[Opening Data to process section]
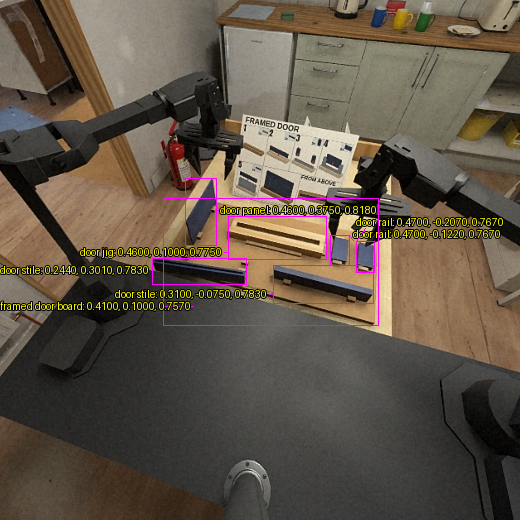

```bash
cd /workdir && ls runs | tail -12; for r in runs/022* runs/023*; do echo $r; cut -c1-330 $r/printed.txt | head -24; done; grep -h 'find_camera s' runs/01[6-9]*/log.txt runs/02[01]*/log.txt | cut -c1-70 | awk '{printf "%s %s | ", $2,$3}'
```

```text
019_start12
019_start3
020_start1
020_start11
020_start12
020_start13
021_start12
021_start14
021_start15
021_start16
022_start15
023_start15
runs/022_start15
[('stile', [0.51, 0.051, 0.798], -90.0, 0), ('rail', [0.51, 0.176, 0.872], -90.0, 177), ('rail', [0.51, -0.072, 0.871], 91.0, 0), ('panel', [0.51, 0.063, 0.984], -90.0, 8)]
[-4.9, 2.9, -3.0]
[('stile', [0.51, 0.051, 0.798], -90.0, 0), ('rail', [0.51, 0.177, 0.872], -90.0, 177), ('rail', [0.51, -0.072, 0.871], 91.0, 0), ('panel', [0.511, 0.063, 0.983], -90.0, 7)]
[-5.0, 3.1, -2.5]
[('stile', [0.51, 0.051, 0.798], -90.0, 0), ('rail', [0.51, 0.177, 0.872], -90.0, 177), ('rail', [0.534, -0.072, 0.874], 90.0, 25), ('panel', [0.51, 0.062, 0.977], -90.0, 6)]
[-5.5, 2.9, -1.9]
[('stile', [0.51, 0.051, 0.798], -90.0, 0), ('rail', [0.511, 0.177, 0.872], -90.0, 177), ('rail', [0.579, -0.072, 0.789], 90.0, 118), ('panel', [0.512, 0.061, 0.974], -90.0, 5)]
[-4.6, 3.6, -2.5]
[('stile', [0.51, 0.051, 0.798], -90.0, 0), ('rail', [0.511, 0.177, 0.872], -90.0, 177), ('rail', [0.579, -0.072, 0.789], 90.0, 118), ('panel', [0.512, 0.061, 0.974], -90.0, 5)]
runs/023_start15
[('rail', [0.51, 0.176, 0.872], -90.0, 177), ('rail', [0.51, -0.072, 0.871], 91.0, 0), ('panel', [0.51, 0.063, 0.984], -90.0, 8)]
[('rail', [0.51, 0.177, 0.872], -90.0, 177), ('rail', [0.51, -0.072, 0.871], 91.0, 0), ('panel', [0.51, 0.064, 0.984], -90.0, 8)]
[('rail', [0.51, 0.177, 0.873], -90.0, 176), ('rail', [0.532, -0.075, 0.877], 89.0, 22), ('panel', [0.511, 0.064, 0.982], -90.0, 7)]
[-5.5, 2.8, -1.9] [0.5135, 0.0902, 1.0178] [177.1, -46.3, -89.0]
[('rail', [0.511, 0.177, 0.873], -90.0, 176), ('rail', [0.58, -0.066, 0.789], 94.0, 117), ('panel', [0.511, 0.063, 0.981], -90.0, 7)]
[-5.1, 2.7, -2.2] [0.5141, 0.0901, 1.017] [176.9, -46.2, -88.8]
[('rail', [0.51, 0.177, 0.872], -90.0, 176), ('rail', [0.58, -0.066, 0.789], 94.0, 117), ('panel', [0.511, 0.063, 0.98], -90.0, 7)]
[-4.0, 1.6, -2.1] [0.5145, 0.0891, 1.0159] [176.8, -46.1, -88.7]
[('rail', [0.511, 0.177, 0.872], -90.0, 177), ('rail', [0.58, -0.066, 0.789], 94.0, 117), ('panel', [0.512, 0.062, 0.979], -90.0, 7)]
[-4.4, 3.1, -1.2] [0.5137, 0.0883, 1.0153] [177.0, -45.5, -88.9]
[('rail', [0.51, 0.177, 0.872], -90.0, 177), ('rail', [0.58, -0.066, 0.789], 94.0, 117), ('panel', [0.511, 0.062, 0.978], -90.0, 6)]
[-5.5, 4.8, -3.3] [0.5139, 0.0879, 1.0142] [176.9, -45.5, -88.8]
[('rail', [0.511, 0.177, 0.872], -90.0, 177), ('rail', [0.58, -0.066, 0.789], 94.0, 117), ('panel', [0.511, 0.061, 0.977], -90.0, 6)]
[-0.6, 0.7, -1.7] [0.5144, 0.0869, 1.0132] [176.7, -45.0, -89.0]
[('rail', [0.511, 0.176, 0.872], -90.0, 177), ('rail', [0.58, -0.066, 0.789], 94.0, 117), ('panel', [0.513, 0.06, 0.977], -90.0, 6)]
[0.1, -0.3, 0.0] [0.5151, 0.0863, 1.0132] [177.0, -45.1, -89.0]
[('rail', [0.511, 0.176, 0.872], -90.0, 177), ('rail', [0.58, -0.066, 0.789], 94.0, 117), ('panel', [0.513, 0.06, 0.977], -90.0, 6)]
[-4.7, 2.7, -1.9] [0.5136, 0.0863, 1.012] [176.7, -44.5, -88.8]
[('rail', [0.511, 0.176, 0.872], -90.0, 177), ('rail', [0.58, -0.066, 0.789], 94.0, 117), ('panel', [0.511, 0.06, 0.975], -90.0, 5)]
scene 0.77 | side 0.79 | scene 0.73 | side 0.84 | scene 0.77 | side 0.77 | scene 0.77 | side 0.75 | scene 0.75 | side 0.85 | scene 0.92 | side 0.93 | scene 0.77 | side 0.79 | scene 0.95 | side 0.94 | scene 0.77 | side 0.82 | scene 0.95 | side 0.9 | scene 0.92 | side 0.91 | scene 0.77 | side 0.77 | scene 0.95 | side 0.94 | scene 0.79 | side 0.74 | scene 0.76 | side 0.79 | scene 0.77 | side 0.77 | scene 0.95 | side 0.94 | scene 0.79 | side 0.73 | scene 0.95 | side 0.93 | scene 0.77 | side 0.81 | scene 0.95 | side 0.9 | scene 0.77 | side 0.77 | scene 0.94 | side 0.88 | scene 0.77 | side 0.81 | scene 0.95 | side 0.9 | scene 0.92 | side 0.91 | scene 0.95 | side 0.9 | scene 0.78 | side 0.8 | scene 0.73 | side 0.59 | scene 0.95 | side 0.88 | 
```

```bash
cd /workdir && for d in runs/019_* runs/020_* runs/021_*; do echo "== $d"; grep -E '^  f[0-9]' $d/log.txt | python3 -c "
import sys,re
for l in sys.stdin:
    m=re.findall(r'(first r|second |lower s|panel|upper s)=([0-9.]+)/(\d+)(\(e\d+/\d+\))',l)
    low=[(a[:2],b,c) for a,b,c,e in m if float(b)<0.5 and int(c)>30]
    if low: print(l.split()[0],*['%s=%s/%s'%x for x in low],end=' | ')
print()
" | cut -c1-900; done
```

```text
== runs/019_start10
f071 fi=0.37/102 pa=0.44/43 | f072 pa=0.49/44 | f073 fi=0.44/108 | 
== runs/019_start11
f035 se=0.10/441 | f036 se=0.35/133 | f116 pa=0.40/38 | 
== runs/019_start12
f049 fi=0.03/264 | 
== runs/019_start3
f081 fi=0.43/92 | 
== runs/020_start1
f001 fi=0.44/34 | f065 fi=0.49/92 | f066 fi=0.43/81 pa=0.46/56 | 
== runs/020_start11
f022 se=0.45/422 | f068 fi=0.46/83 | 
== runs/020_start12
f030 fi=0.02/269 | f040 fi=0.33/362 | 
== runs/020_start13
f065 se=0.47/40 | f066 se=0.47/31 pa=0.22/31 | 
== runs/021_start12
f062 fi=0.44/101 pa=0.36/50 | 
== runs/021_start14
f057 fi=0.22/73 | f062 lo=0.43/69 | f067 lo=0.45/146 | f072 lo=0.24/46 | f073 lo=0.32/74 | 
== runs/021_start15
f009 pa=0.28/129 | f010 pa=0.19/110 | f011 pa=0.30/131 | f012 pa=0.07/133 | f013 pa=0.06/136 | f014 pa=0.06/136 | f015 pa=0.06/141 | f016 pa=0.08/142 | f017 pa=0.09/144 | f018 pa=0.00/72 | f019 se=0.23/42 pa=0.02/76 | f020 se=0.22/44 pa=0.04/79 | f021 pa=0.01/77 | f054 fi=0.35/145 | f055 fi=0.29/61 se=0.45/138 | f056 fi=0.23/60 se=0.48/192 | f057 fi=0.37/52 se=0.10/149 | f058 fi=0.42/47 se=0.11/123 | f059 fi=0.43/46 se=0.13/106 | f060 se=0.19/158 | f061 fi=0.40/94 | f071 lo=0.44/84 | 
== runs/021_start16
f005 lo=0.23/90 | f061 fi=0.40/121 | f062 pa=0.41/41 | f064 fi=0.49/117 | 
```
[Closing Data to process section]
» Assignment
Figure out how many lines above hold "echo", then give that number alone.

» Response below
2